Superficial nonampullary duodenal epithelial tumors (SNADETs) located on the inner side of the duodenal angulus are challenging to visualize and snare due to the intestinal flexure.1 Here, we report a case where gel immersion endoscopic mucosal resection (EMR), supplemented with partial submucosal injection (PI) on the lesion's anal side only for better lesion visualization,1 and tip-in EMR,1 which is the snare tip is inserted into the submucosa and fixed, appeared beneficial for a SNADET located on the duodenal angulus (Figs 1,2; Video S1).

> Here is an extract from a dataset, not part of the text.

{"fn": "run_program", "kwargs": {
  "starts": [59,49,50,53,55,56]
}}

The patient was a 44-year-old woman with a 20 mm flat elevated lesion with the protruded component on the lesion's anal side located on the inner side of the inferior duodenal angulus. The visibility of the lesion's anal border was obscured by its protruded component and location, making it difficult to fix the snare tip position with underwater EMR. Thus, after filling the duodenum with a gel product (VISCOCLEAR; Otsuka Pharmaceuticals Factory, Tokyo, Japan), 8 mL of 0.4% sodium hyaluronate (MucoUp; Boston Scientific, Tokyo, Japan) with indigo carmine was partially injected on the lesion's anal side only, and the snare (SD-16U-1; Olympus, Tokyo, Japan) was deployed at the tip and fixed in the submucosa by tip-in at the same site. In this state, by pulling out the scope while opening the snare, and then strangulating, the lesion was resected en bloc using an electrosurgical unit (VIO300D; ERBE Electromedizin, Tuebingen, Germany; settings Endocut Q: effect, 2; duration, 2; interval, 2; forced coagulation, effect, 2; power, 20 W) without shifting the snare tip.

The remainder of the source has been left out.